582.明察篇:誰も考えない物語を書く

 今回は「オリジナリティー」についてです。

 それにはまず「テンプレート」を知ることです。

 物語を考えていると、ときに誰も書いていない物語がひらめきます。

「誰も気づかなかった物語」なのか「気づいていたが誰もやらなかった物語」なのか。

 その差は大きいのです。





誰も考えない物語を書く


 物語には独創性オリジナリティーが必要です。

 読み手が想像もつかない物語は、読んでいて心躍らされるものがあります。

 しかし独創性オリジナリティーが強すぎて読み手に理解してもらえるのでしょうか。

 まずはそこから考えてみなければなりません。




読み手を意識した物語

 朝鮮半島や中国では犬を食用としています。

 日本人から見て「犬食」というものは理解できません。

 同様に、読み手が理解できない物語を書かないようにしましょう。

 独創性オリジナリティーを求めすぎると、「犬食」のように読み手がついてこられない設定を書いてしまいがちです。

 まずどのようにして主人公が「犬を食べる」ことに至ったのか。

 その歴史的・文化的な背景を示し、読み手に「この世界では普通に犬を食べるのか」と思ってもらえなければなりません。

 思ってもらえなければ、主人公が「犬を食べる」シーンで読み手は嫌悪感を催し、小説から離れていきます。

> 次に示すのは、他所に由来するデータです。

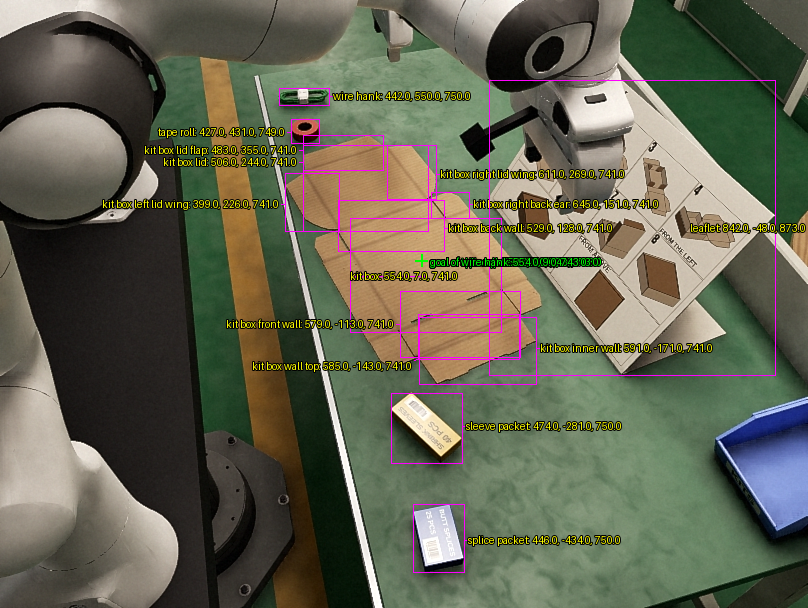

 いくら感情移入を誘っても、読み手は苦痛に感じられるだけなのです。

 このような作品は、独創性オリジナリティーはあっても「小説賞・新人賞」に求められるような「面白い」物語にはならないでしょう。




テンプレートを知る

 独創性オリジナリティーを追求するには、まず「同じパターン」を知る必要があります。

 小説投稿サイトで「同じパターン」といえば「テンプレート」ですよね。

 対象年齢も中高生で、世界観として「剣と魔法のファンタジー」。それを読み手がすんなりと受け入れられるには「異世界転移」「異世界転生」「VRMMORPG」といった要素があります。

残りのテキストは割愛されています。